When Sweet Brown animatedly recounted in a newscast the story of the fire that ravaged her housing project, it became the now-iconic catchphrase “Aint Nobody Got Time For That.” This too, was immortalized by song, and turned into t-shirts, baby bibs, and other absurd products.

 

However, it’s important to ask in encounters like this: who innovates? Who gets paid? – And how much?

 

Across film, installation, and textile, “Who Gets Paid for Digital Labor?” asks these questions to the audience directly.

This work was commissioned by Jameel Arts Centre for the show Pace, Affirmations, & The Now, about online memes. The version shown here has been condensed and edited to fit 2-minutes.
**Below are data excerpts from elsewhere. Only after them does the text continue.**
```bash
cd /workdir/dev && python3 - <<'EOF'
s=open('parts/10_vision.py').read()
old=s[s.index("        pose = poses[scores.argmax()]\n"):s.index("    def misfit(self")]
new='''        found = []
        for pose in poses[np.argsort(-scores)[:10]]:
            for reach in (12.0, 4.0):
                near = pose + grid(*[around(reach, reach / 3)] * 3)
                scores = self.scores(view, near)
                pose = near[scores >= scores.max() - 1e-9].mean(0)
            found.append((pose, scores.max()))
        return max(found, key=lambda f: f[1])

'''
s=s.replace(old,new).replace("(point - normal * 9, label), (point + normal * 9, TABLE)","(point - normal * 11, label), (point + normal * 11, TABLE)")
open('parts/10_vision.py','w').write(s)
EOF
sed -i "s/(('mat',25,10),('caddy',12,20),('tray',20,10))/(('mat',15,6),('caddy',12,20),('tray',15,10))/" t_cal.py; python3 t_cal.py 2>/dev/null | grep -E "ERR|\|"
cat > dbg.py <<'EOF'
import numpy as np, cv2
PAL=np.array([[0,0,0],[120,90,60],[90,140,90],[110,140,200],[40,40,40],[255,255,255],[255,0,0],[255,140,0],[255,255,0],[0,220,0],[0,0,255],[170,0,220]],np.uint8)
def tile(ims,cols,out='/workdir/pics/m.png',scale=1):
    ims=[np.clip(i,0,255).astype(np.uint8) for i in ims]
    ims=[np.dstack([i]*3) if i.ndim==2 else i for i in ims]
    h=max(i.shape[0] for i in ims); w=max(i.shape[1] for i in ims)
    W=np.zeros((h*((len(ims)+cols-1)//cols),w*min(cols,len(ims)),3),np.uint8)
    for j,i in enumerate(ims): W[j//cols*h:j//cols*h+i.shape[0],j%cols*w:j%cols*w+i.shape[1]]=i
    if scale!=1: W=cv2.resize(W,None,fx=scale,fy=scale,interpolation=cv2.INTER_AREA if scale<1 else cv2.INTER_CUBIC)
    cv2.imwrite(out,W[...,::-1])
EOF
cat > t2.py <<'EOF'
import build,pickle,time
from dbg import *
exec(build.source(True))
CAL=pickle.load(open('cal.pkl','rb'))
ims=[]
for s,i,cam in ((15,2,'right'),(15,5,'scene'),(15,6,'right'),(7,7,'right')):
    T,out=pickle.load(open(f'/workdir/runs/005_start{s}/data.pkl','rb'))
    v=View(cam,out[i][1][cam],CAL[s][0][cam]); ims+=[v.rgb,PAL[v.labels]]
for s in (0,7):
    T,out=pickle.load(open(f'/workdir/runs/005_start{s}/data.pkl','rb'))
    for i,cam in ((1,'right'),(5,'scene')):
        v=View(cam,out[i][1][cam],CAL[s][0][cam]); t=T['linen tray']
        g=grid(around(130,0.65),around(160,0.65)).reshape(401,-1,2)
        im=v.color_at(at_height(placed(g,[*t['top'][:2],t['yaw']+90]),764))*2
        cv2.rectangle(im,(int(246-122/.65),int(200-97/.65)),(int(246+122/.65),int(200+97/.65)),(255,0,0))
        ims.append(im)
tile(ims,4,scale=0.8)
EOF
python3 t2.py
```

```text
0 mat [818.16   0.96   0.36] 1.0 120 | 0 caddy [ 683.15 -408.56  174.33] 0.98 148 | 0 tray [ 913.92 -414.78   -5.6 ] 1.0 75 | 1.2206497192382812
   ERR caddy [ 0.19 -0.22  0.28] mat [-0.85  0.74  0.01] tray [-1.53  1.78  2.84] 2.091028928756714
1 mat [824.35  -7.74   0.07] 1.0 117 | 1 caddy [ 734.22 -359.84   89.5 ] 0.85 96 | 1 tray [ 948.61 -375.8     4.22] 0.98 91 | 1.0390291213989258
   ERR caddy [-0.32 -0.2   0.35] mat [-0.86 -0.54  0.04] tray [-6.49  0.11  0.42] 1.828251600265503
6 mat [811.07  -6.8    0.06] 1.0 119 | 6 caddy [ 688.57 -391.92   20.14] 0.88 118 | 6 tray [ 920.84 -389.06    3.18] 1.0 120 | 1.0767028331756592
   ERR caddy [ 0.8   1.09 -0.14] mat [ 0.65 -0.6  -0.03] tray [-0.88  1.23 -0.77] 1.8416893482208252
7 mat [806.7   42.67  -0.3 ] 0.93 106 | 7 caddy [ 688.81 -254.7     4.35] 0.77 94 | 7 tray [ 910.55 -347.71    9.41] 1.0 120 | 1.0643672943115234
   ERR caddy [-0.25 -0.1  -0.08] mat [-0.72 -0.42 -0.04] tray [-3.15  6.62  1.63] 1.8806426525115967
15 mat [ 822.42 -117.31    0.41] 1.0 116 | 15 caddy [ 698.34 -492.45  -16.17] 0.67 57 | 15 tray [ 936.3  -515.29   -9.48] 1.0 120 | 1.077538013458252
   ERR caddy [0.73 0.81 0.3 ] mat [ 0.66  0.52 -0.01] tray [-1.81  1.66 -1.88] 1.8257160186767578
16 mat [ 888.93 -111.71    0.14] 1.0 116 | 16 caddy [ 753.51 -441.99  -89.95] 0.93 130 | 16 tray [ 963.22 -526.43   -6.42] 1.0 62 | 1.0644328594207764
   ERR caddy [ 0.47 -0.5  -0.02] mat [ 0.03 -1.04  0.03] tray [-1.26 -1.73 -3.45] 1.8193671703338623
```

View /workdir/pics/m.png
"Who Gets Paid for Digital Labor?" 2019. (7:31 minutes). Dual-channel video. 2019. 

2-minute excerpt

"Eyebrows Stay on Fleek So These Hoes Copy-Paste." 450 cm x 250 cm.

 

Web-based companies like Spreadshirt and T-shirt Ink allow users to make money by designing crowd-sourced shirt graphics and selling it on their platform. This has incentivized opportunists who can easily steal the image, trademark, and catchphrases of black digital creators to make new t-shirt designs. Each t-shirt in this tapestry are composed from existing shirt designs found online that appropriate stories from the talent featured in the dual-channel video.